How to analyze the Steiner tree problem?

Question

I have a problem where I am supposed to analyze the Steiner tree problem by doing the following 3 steps.

1) Look up what the Steiner tree problem is.

2) Find a polynomial time reduction to it from one of these 8 known NP-complete problems:

• 3-col
• subset-sum
• clique
• hampath
• Uhampath
• sat
• 3-sat
• vertex-cover.

3) Prove that it is NP-complete.

---

My first problem is that I don't understand what the Steiner tree problem is. I can't find the problem anywhere. Wikipedia has a page on it, but doesn't really describe it in simple terms.

Can anyone help me out on this, and also give me hints for number 1, 2 and 3?

Answer 1

Short answer: You are given a graph with some special vertices, and are asked to connected them using as few (or cheap) edges as possible. By connecting them, we mean that you will use only those edges.

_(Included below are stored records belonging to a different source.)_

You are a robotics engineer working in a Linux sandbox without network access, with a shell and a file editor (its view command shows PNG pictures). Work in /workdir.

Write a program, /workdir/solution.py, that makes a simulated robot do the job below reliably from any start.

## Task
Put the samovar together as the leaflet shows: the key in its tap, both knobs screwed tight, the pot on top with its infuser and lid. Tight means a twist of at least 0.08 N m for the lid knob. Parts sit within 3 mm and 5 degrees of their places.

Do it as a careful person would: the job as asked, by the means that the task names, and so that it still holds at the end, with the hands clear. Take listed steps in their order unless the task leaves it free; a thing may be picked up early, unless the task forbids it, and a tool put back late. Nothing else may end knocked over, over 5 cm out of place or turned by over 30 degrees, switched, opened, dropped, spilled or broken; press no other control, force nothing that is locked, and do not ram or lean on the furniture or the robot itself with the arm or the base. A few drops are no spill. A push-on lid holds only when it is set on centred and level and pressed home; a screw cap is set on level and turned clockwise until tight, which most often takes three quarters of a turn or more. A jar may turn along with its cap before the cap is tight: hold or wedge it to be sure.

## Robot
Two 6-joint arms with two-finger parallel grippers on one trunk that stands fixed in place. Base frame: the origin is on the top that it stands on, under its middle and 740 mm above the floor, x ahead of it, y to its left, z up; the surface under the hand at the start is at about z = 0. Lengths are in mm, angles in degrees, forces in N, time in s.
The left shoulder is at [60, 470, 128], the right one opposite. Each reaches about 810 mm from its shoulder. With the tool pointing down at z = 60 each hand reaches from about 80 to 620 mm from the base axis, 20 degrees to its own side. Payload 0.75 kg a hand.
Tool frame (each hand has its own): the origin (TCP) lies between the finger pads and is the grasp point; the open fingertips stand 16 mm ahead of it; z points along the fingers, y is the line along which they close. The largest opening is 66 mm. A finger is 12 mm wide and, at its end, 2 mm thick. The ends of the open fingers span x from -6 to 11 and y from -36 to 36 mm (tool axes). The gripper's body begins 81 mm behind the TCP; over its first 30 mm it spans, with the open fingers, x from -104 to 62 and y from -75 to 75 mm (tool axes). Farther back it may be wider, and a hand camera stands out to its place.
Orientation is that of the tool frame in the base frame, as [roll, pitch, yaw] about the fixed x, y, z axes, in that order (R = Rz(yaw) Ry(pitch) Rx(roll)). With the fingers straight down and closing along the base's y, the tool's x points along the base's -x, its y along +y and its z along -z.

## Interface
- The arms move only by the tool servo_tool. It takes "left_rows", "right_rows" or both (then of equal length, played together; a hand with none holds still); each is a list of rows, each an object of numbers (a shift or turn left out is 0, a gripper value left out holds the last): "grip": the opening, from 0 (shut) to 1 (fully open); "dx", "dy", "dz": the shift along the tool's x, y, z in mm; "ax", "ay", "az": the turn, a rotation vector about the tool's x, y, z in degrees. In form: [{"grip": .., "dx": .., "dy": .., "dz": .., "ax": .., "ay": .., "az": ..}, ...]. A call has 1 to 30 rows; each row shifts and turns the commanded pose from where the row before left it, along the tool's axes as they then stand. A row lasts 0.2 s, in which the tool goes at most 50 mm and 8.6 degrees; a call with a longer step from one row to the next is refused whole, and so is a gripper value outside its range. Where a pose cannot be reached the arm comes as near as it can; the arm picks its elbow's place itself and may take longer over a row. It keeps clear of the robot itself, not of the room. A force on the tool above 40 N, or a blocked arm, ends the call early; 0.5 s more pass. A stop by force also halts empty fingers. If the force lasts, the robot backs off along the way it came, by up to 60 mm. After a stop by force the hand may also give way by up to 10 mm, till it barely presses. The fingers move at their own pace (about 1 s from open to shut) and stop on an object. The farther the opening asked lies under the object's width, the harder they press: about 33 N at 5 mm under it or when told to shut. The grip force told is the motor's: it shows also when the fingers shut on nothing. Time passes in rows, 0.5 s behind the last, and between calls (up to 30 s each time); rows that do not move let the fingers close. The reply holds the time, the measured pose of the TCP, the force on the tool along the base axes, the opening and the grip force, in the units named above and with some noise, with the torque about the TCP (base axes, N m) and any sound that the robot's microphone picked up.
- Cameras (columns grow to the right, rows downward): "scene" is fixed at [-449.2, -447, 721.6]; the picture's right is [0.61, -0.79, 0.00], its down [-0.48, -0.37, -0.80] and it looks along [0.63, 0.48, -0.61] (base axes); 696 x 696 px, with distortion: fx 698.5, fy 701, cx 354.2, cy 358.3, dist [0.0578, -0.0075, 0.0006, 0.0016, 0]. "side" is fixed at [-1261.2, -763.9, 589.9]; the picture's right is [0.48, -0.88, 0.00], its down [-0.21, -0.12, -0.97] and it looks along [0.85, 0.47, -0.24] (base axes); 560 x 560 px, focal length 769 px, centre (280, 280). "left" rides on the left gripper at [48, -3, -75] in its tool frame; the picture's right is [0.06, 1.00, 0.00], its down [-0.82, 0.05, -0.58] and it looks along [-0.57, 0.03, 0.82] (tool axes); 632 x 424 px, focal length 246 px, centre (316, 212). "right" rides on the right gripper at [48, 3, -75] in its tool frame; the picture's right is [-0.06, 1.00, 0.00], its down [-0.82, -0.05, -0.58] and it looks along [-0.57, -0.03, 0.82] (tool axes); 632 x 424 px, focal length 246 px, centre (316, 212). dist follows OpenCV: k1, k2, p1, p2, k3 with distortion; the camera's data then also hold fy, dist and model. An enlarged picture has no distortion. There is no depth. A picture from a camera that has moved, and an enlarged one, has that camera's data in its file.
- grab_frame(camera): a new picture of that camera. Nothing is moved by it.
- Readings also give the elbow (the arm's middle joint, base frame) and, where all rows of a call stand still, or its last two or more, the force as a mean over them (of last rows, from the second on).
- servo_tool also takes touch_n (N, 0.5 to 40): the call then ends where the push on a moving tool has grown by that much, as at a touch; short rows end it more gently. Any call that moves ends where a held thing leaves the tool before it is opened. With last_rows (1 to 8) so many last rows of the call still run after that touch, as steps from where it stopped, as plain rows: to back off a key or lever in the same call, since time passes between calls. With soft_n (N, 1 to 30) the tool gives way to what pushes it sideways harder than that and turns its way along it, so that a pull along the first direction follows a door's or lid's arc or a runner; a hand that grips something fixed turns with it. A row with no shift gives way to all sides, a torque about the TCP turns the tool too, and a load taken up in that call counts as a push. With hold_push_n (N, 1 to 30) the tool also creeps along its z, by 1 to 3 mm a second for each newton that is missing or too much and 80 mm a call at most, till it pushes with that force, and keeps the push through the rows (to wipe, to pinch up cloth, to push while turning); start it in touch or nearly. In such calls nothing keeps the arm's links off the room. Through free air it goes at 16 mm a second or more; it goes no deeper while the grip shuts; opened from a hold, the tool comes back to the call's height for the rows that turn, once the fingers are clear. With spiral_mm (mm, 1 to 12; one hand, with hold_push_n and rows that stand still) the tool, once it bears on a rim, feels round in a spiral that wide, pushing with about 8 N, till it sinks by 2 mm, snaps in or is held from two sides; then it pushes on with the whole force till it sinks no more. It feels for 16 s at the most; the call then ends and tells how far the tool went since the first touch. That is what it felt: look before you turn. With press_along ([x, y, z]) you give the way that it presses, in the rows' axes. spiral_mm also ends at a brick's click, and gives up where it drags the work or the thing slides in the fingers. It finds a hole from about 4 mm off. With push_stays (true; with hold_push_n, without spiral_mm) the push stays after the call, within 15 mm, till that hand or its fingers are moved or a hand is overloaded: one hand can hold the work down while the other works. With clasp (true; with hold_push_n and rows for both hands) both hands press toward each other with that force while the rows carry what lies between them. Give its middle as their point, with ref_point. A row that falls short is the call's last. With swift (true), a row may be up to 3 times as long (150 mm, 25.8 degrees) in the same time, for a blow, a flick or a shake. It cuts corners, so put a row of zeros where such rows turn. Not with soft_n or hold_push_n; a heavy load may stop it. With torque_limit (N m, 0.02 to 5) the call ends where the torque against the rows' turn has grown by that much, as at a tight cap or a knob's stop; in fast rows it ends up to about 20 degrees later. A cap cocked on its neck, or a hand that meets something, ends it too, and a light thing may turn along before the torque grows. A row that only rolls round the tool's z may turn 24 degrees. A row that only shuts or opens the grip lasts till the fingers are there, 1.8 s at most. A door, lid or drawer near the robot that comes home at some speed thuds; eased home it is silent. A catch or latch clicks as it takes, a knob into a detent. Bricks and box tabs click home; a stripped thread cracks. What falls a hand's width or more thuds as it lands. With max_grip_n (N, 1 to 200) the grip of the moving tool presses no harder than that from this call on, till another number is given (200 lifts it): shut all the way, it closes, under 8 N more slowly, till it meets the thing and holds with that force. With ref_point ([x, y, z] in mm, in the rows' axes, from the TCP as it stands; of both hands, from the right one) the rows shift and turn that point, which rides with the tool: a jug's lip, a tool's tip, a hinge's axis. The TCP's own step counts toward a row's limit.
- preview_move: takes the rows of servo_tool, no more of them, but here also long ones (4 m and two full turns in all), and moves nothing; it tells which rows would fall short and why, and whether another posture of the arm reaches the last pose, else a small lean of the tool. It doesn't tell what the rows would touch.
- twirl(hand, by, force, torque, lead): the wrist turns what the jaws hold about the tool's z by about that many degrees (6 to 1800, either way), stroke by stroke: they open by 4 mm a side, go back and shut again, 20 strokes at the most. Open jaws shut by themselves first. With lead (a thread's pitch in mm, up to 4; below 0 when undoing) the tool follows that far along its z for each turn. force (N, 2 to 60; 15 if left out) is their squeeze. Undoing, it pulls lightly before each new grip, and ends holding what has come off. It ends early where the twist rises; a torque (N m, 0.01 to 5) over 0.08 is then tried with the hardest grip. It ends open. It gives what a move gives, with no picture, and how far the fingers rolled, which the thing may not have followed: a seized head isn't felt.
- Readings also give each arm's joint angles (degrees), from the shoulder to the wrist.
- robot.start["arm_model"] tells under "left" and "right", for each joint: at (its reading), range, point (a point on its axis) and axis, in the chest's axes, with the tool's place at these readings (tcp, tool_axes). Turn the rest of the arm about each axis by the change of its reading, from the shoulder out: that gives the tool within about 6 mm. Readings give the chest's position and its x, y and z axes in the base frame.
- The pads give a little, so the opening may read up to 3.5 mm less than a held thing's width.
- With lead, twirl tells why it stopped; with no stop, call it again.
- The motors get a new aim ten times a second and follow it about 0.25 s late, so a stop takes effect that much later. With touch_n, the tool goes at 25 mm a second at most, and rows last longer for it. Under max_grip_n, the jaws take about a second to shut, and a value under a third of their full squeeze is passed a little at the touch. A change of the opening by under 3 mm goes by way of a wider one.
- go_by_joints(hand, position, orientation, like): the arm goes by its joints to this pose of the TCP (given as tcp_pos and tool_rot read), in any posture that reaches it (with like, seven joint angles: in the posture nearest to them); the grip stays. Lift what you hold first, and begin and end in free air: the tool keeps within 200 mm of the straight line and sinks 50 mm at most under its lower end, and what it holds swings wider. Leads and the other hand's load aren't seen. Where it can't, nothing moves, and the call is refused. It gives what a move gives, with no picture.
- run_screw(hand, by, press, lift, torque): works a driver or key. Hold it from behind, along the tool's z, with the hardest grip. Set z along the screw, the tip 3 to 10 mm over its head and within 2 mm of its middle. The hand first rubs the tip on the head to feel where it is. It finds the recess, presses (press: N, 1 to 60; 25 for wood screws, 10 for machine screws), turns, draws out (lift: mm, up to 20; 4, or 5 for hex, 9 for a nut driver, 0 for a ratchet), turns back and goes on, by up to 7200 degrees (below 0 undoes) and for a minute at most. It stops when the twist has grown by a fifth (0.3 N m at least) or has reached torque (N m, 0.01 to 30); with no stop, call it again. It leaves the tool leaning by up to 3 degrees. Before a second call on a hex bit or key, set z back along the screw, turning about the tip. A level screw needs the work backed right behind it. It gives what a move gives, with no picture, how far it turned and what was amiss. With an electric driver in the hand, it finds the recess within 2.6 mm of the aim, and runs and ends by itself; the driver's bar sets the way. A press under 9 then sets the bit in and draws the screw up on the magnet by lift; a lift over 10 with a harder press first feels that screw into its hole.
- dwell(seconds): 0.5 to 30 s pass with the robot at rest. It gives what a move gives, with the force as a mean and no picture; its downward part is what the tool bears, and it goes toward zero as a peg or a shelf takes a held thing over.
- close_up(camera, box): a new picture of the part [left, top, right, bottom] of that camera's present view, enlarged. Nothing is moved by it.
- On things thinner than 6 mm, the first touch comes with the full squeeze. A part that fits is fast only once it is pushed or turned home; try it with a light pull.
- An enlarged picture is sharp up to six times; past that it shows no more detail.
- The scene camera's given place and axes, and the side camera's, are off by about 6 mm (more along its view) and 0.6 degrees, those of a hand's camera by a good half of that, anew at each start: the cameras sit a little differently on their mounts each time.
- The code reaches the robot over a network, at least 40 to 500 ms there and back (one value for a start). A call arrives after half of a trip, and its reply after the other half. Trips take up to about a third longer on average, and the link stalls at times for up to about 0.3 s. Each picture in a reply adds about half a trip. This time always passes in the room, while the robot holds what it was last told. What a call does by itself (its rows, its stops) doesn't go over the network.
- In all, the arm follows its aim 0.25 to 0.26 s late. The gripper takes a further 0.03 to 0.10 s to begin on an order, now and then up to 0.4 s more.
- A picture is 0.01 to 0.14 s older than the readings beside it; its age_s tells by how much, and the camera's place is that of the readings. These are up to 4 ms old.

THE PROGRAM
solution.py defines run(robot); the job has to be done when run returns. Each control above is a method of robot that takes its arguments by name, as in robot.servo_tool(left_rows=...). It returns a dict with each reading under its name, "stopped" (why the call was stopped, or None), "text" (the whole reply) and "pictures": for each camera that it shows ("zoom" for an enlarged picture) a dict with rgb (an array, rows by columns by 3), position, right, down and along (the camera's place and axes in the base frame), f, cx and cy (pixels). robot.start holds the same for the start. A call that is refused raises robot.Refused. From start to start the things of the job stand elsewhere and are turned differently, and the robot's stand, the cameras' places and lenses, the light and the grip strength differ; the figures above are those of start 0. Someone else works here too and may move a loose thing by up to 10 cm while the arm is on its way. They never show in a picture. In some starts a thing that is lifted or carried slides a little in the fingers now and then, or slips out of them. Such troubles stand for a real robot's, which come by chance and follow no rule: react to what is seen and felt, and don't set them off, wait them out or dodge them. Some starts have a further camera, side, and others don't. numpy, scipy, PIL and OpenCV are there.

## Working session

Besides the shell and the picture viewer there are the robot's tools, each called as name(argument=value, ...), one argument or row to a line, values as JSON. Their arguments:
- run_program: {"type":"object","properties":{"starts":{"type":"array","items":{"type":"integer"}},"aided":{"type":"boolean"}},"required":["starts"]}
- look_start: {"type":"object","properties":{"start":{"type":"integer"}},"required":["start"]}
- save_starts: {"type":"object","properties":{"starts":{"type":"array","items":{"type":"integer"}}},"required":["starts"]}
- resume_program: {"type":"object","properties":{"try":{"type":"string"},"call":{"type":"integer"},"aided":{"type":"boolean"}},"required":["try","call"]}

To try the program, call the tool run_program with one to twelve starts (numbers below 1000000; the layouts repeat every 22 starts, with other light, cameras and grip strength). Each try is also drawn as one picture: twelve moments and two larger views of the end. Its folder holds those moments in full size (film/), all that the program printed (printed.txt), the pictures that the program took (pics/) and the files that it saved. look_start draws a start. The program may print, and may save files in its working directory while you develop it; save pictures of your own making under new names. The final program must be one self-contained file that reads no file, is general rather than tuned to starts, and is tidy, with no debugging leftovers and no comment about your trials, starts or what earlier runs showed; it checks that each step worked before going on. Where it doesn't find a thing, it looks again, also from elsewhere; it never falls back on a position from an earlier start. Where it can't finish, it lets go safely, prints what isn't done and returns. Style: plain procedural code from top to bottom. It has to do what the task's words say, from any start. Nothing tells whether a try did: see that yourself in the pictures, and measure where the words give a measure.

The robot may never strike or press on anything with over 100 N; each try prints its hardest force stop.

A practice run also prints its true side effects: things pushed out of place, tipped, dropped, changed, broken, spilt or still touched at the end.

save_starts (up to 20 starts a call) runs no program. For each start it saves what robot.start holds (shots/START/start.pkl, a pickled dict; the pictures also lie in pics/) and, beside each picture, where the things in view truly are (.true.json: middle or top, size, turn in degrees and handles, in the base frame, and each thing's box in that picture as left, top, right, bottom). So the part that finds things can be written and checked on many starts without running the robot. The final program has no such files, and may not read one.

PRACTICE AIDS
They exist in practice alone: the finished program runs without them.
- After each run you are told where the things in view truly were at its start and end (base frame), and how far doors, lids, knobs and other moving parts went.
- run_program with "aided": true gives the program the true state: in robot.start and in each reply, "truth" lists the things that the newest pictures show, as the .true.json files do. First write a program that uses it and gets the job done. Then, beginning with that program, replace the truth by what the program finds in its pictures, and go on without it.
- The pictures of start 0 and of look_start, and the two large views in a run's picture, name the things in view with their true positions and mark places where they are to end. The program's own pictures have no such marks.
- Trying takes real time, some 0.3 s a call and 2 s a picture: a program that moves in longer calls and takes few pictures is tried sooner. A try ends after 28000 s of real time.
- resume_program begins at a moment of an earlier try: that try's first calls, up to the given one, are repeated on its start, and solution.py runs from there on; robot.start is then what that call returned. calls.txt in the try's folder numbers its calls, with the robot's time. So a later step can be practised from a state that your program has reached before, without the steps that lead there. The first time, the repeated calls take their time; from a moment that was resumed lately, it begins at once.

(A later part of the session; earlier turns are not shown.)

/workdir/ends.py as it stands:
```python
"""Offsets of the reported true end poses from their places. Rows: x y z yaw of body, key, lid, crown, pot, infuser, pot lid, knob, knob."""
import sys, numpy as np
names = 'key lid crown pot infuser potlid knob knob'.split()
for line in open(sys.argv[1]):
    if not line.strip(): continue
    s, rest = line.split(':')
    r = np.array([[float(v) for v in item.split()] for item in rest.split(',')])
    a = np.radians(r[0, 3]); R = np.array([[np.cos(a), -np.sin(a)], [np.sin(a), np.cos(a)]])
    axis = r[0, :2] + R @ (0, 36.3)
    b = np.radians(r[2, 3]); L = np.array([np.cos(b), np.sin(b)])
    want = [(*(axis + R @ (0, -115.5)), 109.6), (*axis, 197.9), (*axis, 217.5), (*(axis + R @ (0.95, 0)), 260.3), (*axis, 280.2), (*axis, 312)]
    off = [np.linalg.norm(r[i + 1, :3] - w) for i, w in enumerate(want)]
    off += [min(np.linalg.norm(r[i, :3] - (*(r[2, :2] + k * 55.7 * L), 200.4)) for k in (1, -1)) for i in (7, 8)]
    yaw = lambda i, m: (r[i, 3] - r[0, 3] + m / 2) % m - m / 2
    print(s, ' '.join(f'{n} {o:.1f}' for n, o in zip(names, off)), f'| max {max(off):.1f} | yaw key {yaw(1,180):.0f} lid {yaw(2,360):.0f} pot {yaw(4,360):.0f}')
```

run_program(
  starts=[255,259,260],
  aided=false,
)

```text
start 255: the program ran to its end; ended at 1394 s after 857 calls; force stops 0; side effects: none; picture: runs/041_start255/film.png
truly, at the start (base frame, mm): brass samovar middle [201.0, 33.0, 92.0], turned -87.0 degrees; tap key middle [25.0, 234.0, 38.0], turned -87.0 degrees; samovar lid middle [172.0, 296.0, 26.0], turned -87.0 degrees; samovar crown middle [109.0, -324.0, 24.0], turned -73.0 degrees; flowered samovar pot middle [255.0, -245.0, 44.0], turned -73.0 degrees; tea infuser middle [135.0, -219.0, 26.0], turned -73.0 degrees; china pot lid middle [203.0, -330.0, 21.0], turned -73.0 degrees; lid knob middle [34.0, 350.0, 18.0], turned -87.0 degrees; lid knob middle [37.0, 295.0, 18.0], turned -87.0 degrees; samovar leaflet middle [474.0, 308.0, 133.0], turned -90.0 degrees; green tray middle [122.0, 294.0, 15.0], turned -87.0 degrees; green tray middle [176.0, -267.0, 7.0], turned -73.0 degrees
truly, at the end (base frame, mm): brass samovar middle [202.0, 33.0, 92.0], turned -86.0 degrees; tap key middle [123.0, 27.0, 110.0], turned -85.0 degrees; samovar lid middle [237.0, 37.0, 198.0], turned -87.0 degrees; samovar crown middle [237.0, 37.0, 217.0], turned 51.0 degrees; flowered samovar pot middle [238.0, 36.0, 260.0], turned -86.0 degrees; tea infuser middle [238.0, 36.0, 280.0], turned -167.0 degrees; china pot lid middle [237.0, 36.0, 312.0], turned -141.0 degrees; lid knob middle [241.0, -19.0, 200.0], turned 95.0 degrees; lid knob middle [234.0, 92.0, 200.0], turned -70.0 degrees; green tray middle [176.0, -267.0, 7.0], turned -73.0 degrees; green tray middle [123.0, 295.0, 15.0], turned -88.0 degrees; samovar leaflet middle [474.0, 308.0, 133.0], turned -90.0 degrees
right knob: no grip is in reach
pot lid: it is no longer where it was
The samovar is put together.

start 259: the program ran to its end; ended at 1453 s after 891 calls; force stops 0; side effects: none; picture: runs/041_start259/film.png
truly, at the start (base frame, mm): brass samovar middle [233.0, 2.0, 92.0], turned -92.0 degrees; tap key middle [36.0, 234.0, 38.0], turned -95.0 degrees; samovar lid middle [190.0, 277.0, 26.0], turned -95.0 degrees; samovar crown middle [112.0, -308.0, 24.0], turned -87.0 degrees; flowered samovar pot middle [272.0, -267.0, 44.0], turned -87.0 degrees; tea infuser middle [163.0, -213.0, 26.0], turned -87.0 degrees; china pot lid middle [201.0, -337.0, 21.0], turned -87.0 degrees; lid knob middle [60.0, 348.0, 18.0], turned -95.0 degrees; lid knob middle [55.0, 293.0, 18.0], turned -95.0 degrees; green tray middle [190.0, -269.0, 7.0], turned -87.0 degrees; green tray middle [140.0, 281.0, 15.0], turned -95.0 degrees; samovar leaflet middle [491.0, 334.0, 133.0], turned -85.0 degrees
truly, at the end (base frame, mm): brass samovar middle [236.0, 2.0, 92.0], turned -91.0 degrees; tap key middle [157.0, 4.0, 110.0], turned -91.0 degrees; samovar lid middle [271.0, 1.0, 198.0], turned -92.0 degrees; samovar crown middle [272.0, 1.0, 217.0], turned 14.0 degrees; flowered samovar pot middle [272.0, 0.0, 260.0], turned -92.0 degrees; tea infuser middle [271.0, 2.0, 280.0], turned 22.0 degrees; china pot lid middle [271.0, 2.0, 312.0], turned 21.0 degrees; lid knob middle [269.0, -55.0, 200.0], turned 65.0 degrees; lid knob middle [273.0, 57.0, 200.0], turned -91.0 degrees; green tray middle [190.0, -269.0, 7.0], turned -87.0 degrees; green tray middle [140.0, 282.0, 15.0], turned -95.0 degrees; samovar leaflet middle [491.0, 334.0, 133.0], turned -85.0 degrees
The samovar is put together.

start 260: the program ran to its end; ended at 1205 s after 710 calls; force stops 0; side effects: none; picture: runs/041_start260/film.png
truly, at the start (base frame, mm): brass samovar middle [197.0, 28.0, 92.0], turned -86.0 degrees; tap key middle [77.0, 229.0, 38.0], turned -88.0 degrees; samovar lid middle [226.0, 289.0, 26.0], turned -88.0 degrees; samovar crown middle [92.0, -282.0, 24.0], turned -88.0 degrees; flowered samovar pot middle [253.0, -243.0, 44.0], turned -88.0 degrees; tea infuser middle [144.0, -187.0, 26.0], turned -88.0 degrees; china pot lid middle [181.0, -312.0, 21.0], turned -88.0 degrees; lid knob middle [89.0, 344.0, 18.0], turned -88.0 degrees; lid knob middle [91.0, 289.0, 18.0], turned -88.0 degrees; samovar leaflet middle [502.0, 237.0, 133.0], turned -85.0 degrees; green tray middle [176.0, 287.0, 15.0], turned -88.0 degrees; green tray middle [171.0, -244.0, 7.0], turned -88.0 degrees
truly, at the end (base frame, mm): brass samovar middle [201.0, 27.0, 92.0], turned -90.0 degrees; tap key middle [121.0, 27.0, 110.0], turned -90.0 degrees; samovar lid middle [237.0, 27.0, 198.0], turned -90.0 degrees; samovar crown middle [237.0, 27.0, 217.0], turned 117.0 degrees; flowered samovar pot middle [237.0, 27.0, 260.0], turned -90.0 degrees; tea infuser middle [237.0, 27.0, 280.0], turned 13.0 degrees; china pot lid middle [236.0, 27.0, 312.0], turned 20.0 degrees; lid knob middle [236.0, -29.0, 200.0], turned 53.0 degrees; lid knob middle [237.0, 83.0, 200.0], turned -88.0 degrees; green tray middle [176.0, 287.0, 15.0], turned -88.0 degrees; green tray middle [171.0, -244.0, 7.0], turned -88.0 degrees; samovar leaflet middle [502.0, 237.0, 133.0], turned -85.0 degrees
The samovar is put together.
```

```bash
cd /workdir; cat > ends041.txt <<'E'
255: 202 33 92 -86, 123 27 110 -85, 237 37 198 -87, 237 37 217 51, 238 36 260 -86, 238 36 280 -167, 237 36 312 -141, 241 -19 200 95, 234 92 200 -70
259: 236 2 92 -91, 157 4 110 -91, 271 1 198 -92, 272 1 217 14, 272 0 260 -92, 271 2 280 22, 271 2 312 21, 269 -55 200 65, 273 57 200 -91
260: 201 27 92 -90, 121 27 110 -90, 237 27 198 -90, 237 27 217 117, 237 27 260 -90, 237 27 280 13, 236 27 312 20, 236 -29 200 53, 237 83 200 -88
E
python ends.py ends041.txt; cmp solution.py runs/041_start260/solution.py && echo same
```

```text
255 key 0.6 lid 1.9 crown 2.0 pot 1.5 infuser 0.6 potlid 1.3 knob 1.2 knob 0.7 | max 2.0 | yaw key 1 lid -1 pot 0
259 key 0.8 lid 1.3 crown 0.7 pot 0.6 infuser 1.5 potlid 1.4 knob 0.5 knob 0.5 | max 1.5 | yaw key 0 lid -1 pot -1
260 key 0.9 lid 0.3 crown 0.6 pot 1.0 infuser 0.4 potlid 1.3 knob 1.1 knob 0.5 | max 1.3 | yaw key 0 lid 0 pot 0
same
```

More formally, you are given a graph $G = (V,E)$ and a set $S \subseteq V$ of vertices. These vertices are often refered to as terminals. You are also given some number $k \in \mathbb{N}$.

I ask you now: Can you find a set of edges $F \subseteq E$ such that (a) $|F| \leq k$ and (b) in the graph $G' = (V, F)$, $S$ belongs to the same connected component.

Now, if such a set $F$ exists and you take a subset minimal $F'$, the graph $G' = (V,F')$ is a forest, and the component containing $S$ is called a Steiner tree.

This is the unweighted decision version. It is not hard to come up with the optimization or weighted version. The weights are on the edges.

Edit: When it comes to your next question, I would go for Vertex Cover. Hint: Subdivide every edge and make the new vertices the terminals. Then the number of edges in a Steiner tree is some function of the $E$ and the number of vertices in the vertex cover in the original graph.

And to show that the problem is in NP should be quite easy.